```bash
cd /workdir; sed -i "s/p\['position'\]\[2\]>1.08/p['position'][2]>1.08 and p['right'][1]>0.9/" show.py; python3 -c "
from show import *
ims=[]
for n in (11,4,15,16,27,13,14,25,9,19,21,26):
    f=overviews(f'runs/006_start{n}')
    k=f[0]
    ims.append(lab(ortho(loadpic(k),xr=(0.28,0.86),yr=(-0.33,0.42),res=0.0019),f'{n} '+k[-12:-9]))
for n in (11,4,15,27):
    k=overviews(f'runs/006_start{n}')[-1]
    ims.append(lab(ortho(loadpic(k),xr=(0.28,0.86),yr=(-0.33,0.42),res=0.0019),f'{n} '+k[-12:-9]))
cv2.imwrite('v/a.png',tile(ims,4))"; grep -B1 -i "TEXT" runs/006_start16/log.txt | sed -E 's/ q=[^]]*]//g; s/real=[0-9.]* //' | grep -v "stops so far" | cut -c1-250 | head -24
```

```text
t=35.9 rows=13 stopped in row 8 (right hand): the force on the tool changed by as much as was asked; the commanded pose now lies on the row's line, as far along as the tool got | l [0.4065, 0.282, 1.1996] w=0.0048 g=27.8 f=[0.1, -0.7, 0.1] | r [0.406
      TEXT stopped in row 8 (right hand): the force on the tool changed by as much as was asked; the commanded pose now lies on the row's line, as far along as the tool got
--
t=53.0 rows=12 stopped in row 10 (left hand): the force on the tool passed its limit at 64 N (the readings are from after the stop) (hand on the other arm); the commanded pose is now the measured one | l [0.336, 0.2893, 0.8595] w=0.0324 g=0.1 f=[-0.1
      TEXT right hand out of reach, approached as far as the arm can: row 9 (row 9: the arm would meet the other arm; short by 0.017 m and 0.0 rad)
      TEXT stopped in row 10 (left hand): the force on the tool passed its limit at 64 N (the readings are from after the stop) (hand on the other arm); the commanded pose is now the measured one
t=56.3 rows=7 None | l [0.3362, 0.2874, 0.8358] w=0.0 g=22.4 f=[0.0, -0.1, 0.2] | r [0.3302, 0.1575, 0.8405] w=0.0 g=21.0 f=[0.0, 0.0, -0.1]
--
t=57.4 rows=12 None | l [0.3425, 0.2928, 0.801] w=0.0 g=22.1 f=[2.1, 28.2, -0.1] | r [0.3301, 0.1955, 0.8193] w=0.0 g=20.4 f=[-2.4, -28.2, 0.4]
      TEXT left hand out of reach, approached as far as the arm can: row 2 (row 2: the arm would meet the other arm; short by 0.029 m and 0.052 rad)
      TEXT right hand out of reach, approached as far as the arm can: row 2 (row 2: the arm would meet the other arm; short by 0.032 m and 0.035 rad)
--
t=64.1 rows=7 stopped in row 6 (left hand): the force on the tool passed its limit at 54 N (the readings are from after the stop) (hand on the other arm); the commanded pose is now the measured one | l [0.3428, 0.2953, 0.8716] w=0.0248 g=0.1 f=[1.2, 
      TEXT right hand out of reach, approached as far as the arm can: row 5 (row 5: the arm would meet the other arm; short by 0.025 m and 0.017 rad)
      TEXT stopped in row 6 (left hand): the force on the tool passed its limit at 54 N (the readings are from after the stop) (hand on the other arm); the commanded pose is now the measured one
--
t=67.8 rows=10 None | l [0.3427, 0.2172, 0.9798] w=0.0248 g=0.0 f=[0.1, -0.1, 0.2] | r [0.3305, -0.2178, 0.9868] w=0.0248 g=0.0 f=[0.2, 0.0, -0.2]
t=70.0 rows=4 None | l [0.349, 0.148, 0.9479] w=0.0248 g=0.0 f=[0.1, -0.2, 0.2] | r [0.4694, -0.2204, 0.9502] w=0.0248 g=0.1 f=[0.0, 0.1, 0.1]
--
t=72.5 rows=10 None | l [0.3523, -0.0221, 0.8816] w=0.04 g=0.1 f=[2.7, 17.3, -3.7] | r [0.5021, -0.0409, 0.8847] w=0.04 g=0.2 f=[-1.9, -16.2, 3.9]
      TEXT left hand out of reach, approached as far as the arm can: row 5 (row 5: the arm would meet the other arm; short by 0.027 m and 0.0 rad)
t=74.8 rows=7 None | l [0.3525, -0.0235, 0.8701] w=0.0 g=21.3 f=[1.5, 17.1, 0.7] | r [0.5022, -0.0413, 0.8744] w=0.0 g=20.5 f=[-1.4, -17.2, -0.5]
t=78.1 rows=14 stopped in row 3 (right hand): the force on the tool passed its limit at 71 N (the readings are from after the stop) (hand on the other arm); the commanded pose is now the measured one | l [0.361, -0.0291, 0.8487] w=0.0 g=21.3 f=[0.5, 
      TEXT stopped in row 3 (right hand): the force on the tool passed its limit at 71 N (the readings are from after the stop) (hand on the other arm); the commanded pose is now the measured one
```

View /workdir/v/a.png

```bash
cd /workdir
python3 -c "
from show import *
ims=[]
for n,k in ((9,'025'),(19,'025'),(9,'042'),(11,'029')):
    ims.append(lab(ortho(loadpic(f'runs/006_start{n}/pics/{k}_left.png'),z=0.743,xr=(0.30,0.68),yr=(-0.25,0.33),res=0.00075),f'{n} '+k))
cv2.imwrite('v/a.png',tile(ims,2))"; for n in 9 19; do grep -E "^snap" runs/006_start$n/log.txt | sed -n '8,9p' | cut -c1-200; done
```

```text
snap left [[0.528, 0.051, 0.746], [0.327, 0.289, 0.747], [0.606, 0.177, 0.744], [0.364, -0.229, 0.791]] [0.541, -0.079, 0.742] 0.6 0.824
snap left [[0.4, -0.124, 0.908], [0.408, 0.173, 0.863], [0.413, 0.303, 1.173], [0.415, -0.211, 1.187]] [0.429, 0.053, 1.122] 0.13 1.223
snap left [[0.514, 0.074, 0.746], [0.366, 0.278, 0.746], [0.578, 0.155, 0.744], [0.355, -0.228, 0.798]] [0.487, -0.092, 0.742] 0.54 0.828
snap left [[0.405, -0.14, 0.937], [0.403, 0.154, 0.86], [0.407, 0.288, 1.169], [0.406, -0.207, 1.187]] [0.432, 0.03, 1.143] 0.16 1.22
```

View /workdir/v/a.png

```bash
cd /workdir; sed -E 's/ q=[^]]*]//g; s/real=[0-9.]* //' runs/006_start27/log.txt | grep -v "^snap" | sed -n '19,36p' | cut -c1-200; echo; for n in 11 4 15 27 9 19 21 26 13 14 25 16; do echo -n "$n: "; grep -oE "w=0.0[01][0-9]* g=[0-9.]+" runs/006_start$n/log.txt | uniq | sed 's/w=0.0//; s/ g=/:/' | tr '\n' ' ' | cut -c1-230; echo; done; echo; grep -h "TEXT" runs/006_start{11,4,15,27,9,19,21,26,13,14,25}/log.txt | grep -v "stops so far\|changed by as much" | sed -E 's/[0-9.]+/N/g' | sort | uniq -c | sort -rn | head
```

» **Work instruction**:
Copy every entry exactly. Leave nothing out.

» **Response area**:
```bash
cd /workdir; sed -i "s/p\['position'\]\[2\]>1.08/p['position'][2]>1.08 and p['right'][1]>0.9/" show.py; python3 -c "
from show import *
ims=[]
for n in (11,4,15,16,27,13,14,25,9,19,21,26):
    f=overviews(f'runs/006_start{n}')
    k=f[0]
    ims.append(lab(ortho(loadpic(k),xr=(0.28,0.86),yr=(-0.33,0.42),res=0.0019),f'{n} '+k[-12:-9]))
for n in (11,4,15,27):
    k=overviews(f'runs/006_start{n}')[-1]
    ims.append(lab(ortho(loadpic(k),xr=(0.28,0.86),yr=(-0.33,0.42),res=0.0019),f'{n} '+k[-12:-9]))
cv2.imwrite('v/a.png',tile(ims,4))"; grep -B1 -i "TEXT" runs/006_start16/log.txt | sed -E 's/ q=[^]]*]//g; s/real=[0-9.]* //' | grep -v "stops so far" | cut -c1-250 | head -24
```

```text
t=35.9 rows=13 stopped in row 8 (right hand): the force on the tool changed by as much as was asked; the commanded pose now lies on the row's line, as far along as the tool got | l [0.4065, 0.282, 1.1996] w=0.0048 g=27.8 f=[0.1, -0.7, 0.1] | r [0.406
      TEXT stopped in row 8 (right hand): the force on the tool changed by as much as was asked; the commanded pose now lies on the row's line, as far along as the tool got
--
t=53.0 rows=12 stopped in row 10 (left hand): the force on the tool passed its limit at 64 N (the readings are from after the stop) (hand on the other arm); the commanded pose is now the measured one | l [0.336, 0.2893, 0.8595] w=0.0324 g=0.1 f=[-0.1
      TEXT right hand out of reach, approached as far as the arm can: row 9 (row 9: the arm would meet the other arm; short by 0.017 m and 0.0 rad)
      TEXT stopped in row 10 (left hand): the force on the tool passed its limit at 64 N (the readings are from after the stop) (hand on the other arm); the commanded pose is now the measured one
t=56.3 rows=7 None | l [0.3362, 0.2874, 0.8358] w=0.0 g=22.4 f=[0.0, -0.1, 0.2] | r [0.3302, 0.1575, 0.8405] w=0.0 g=21.0 f=[0.0, 0.0, -0.1]
--
t=57.4 rows=12 None | l [0.3425, 0.2928, 0.801] w=0.0 g=22.1 f=[2.1, 28.2, -0.1] | r [0.3301, 0.1955, 0.8193] w=0.0 g=20.4 f=[-2.4, -28.2, 0.4]
      TEXT left hand out of reach, approached as far as the arm can: row 2 (row 2: the arm would meet the other arm; short by 0.029 m and 0.052 rad)
      TEXT right hand out of reach, approached as far as the arm can: row 2 (row 2: the arm would meet the other arm; short by 0.032 m and 0.035 rad)
--
t=64.1 rows=7 stopped in row 6 (left hand): the force on the tool passed its limit at 54 N (the readings are from after the stop) (hand on the other arm); the commanded pose is now the measured one | l [0.3428, 0.2953, 0.8716] w=0.0248 g=0.1 f=[1.2, 
      TEXT right hand out of reach, approached as far as the arm can: row 5 (row 5: the arm would meet the other arm; short by 0.025 m and 0.017 rad)
      TEXT stopped in row 6 (left hand): the force on the tool passed its limit at 54 N (the readings are from after the stop) (hand on the other arm); the commanded pose is now the measured one
--
t=67.8 rows=10 None | l [0.3427, 0.2172, 0.9798] w=0.0248 g=0.0 f=[0.1, -0.1, 0.2] | r [0.3305, -0.2178, 0.9868] w=0.0248 g=0.0 f=[0.2, 0.0, -0.2]
t=70.0 rows=4 None | l [0.349, 0.148, 0.9479] w=0.0248 g=0.0 f=[0.1, -0.2, 0.2] | r [0.4694, -0.2204, 0.9502] w=0.0248 g=0.1 f=[0.0, 0.1, 0.1]
--
t=72.5 rows=10 None | l [0.3523, -0.0221, 0.8816] w=0.04 g=0.1 f=[2.7, 17.3, -3.7] | r [0.5021, -0.0409, 0.8847] w=0.04 g=0.2 f=[-1.9, -16.2, 3.9]
      TEXT left hand out of reach, approached as far as the arm can: row 5 (row 5: the arm would meet the other arm; short by 0.027 m and 0.0 rad)
t=74.8 rows=7 None | l [0.3525, -0.0235, 0.8701] w=0.0 g=21.3 f=[1.5, 17.1, 0.7] | r [0.5022, -0.0413, 0.8744] w=0.0 g=20.5 f=[-1.4, -17.2, -0.5]
t=78.1 rows=14 stopped in row 3 (right hand): the force on the tool passed its limit at 71 N (the readings are from after the stop) (hand on the other arm); the commanded pose is now the measured one | l [0.361, -0.0291, 0.8487] w=0.0 g=21.3 f=[0.5, 
      TEXT stopped in row 3 (right hand): the force on the tool passed its limit at 71 N (the readings are from after the stop) (hand on the other arm); the commanded pose is now the measured one
```

View /workdir/v/a.png

```bash
cd /workdir
python3 -c "
from show import *
ims=[]
for n,k in ((9,'025'),(19,'025'),(9,'042'),(11,'029')):
    ims.append(lab(ortho(loadpic(f'runs/006_start{n}/pics/{k}_left.png'),z=0.743,xr=(0.30,0.68),yr=(-0.25,0.33),res=0.00075),f'{n} '+k))
cv2.imwrite('v/a.png',tile(ims,2))"; for n in 9 19; do grep -E "^snap" runs/006_start$n/log.txt | sed -n '8,9p' | cut -c1-200; done
```

```text
snap left [[0.528, 0.051, 0.746], [0.327, 0.289, 0.747], [0.606, 0.177, 0.744], [0.364, -0.229, 0.791]] [0.541, -0.079, 0.742] 0.6 0.824
snap left [[0.4, -0.124, 0.908], [0.408, 0.173, 0.863], [0.413, 0.303, 1.173], [0.415, -0.211, 1.187]] [0.429, 0.053, 1.122] 0.13 1.223
snap left [[0.514, 0.074, 0.746], [0.366, 0.278, 0.746], [0.578, 0.155, 0.744], [0.355, -0.228, 0.798]] [0.487, -0.092, 0.742] 0.54 0.828
snap left [[0.405, -0.14, 0.937], [0.403, 0.154, 0.86], [0.407, 0.288, 1.169], [0.406, -0.207, 1.187]] [0.432, 0.03, 1.143] 0.16 1.22
```

View /workdir/v/a.png

```bash
cd /workdir; sed -E 's/ q=[^]]*]//g; s/real=[0-9.]* //' runs/006_start27/log.txt | grep -v "^snap" | sed -n '19,36p' | cut -c1-200; echo; for n in 11 4 15 27 9 19 21 26 13 14 25 16; do echo -n "$n: "; grep -oE "w=0.0[01][0-9]* g=[0-9.]+" runs/006_start$n/log.txt | uniq | sed 's/w=0.0//; s/ g=/:/' | tr '\n' ' ' | cut -c1-230; echo; done; echo; grep -h "TEXT" runs/006_start{11,4,15,27,9,19,21,26,13,14,25}/log.txt | grep -v "stops so far\|changed by as much" | sed -E 's/[0-9.]+/N/g' | sort | uniq -c | sort -rn | head
```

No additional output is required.